Here are three examples of how secular morals have affected law. As the marriage rate has declined and rate of cohabitation has increased—as marriage itself seemed to become less important—the legalization of same-sex marriage became a hot topic. It was once a minority position among American citizens and their elected representatives, but dwindling opposition led to swift legalization of gay marriage in 2015.

This bouleversement actually changed the meaning of the word marriage and introduced unnecessary uncertainty into both social and sexual intercourse (“Hi Fred, is your wife here? What is her name?” Fred: “Sebastian…”). Why did this happen, given the declining importance of marriage itself, the availability of civil-partnership contracts, and the historical opposition of all major religions? The answer lies in a secular-humanist commandment as powerful as any of the familiar 10: the omnipotence of personal passions. The different status and social value of same-and different-sex liaisons, for example, is dwarfed by this personal imperative.

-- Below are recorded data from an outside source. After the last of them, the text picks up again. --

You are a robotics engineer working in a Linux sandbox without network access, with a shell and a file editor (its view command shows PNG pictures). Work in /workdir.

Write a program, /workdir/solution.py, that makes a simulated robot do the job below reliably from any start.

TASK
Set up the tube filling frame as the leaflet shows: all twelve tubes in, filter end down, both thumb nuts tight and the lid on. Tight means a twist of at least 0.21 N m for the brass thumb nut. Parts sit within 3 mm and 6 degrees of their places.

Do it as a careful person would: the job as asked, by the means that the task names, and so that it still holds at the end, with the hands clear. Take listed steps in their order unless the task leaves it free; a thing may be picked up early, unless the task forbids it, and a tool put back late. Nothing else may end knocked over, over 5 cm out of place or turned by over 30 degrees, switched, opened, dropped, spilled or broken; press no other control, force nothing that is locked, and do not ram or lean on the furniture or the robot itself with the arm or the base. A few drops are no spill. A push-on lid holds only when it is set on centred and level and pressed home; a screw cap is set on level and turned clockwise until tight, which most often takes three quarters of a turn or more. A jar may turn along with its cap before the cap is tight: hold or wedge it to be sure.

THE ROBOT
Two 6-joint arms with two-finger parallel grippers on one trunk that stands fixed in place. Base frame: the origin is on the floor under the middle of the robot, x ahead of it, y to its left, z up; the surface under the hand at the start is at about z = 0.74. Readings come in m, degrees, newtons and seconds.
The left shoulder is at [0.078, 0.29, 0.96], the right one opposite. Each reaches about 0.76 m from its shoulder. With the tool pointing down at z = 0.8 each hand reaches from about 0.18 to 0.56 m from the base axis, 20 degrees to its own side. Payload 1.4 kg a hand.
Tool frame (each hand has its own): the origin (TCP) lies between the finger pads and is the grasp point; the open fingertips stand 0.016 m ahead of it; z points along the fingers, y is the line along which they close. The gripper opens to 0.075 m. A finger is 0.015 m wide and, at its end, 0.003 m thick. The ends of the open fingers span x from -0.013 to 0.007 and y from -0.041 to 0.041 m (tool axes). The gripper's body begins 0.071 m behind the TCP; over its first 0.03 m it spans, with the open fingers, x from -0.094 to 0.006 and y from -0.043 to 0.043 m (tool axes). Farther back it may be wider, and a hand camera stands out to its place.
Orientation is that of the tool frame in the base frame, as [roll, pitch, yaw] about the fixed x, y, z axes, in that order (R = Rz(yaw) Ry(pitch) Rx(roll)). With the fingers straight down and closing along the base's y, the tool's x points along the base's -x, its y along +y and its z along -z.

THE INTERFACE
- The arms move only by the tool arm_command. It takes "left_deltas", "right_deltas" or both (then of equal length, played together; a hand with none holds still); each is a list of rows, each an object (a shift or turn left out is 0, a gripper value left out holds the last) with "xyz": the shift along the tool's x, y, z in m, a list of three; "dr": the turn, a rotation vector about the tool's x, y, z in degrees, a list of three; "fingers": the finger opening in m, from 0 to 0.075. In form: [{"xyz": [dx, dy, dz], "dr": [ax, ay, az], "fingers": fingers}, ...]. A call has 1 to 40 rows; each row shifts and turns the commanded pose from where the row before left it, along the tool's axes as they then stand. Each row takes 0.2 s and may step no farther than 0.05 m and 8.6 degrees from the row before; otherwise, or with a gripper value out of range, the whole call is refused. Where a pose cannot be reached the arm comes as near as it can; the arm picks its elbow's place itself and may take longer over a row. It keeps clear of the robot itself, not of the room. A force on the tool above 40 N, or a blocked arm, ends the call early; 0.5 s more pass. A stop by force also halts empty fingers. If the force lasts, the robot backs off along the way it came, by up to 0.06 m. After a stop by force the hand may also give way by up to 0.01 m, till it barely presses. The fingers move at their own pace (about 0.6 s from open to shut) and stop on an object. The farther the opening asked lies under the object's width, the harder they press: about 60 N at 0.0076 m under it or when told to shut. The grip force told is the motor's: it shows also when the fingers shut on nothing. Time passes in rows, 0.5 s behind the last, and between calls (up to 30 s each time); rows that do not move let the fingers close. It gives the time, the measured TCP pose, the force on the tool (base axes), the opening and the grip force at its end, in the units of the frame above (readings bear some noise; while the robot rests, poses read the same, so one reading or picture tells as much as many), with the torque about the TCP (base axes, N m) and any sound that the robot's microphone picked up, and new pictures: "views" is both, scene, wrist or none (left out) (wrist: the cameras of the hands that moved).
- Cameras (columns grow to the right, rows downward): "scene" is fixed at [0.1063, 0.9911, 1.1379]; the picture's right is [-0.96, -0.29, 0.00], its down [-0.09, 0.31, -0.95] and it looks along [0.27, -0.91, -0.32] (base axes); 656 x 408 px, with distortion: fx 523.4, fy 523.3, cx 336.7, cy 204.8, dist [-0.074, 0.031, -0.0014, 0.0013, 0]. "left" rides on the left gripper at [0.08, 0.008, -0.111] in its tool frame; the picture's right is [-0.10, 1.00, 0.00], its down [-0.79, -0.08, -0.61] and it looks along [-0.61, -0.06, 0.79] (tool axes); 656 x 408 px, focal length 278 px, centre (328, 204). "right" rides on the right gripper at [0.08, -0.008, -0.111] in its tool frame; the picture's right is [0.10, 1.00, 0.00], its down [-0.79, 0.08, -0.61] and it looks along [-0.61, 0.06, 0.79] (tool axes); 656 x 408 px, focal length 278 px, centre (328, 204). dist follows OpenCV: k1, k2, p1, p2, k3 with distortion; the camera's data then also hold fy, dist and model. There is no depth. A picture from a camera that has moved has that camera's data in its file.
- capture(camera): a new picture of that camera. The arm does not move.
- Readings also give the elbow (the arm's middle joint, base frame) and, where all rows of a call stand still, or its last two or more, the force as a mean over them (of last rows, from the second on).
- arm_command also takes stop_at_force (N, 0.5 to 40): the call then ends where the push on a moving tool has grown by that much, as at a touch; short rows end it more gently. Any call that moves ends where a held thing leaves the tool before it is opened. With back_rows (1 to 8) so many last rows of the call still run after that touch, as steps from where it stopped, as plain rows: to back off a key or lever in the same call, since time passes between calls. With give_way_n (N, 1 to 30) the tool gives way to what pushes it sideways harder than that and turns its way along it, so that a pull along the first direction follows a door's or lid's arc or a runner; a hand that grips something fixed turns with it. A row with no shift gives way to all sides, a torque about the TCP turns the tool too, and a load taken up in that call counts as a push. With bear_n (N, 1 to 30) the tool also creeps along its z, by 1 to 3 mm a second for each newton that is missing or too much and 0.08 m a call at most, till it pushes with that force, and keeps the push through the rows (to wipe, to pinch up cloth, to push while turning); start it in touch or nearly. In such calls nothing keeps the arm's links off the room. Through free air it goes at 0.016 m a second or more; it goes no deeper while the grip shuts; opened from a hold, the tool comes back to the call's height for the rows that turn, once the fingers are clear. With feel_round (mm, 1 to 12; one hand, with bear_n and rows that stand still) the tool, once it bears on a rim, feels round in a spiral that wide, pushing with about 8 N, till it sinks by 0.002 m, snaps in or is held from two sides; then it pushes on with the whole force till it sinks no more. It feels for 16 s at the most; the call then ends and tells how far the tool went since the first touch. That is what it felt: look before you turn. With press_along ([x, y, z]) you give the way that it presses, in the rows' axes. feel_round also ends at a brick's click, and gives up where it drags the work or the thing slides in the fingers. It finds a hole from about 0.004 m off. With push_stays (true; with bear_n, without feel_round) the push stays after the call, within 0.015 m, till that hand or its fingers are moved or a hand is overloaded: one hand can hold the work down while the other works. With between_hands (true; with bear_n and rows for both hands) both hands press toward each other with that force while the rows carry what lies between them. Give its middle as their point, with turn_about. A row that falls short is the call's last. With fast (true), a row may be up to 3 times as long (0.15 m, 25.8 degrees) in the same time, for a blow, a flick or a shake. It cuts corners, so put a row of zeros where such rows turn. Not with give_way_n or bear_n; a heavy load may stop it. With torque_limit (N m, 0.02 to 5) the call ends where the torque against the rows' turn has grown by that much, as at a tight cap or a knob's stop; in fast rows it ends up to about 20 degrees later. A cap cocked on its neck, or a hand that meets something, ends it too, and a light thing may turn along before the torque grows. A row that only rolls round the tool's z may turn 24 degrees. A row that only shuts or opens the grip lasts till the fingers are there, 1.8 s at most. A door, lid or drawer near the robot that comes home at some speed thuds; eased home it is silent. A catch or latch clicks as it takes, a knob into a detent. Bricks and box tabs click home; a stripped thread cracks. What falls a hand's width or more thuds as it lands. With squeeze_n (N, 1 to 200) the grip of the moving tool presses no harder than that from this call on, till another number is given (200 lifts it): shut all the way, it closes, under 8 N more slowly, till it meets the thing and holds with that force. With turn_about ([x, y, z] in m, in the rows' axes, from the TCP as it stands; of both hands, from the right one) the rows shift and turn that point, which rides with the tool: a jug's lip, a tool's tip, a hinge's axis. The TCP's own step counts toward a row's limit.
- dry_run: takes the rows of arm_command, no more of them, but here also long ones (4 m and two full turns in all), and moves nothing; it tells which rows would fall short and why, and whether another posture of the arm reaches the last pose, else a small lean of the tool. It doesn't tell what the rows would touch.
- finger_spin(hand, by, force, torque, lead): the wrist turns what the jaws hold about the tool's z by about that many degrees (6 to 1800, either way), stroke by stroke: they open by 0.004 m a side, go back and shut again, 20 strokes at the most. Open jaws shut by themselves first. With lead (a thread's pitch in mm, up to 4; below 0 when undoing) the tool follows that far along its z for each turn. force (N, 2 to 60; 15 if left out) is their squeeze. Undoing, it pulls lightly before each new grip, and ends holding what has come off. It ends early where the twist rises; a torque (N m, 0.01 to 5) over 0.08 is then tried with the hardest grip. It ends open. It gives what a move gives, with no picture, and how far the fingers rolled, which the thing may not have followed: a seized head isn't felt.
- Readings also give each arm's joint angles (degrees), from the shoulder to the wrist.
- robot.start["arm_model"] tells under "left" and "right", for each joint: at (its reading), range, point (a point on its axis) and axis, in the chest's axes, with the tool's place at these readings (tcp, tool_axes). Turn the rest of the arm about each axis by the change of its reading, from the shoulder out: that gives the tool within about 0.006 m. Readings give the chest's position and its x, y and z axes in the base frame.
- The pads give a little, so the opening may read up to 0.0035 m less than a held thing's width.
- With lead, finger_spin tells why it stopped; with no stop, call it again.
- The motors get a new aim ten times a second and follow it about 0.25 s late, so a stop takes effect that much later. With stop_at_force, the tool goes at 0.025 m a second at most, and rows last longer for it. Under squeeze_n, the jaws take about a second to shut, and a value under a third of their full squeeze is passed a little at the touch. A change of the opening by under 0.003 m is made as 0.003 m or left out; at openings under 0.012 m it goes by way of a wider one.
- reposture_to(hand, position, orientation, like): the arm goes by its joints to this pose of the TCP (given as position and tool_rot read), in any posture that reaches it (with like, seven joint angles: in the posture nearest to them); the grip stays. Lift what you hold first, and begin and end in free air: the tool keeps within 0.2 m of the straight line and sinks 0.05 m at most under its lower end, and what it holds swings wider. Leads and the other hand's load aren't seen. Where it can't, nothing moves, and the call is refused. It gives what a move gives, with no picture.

Secular humanists also have blasphemy rules. Dressing in blackface as a teenager or actually saying the N-word, even in an educational context, can lead to severe consequences. Virginia Governor Northam may yet have to resign over a decades-old blackface incident; but Connecticut Senator Richard Blumenthal survived what many would consider a more serious sin: exaggerating his military experience. Young Northam committed racist blasphemy, while Blumenthal merely lied.

And finally, there is the 40-foot Bladensburg (Md.) cross, erected in 1925 with private money but on public land, to commemorate soldiers who died in World War I. Fred Edwords, a former official of the American Humanist Association, is one of the plaintiffs seeking to get the cross declared illegal. “This cross sends a message of Christian favoritism and exclusion of all others,” says Mr. Edwords. Not that anyone else is excluded from erecting their own monument. It seems to be the faith of a competitor that Fred objects to. Evidently toleration is not one of the secular humanist commandments, but Christianity as anathema is.

Religiously affiliated candidates for high office are often quizzed about their religious beliefs. This is both unfair and largely irrelevant. Whether a candidate believes in transubstantiation or the virgin birth has no bearing at all on how he or she will judge the rights of litigants. Beliefs about religious stories and transcendental matters do not guide action

What matters are the person’s moral beliefs, whatever their source; and their willingness to disregard them if they conflict with the constitution. Secular candidates have just as many “unprovable beliefs” as religious candidates. The only difference is that secular morality is not written down in a single identifiable source. It is not easily accessible.

Candidates, both religious and non-religious, should all be subject to the same range of questions—questions not about their religion but about what might be called their “action imperatives.” What should be prohibited? What should be encouraged? In short, what are their “goods” and “bads” and how would they act if their beliefs are in conflict with settled law?

The point is to understand the moral beliefs of the candidate and how he or she is prepared to reconcile them with the law, not his or her adherence to a recognized faith. As it is, many passionate, “religious” beliefs of secular candidates go undetected and unquestioned. Thus, they become law by stealth.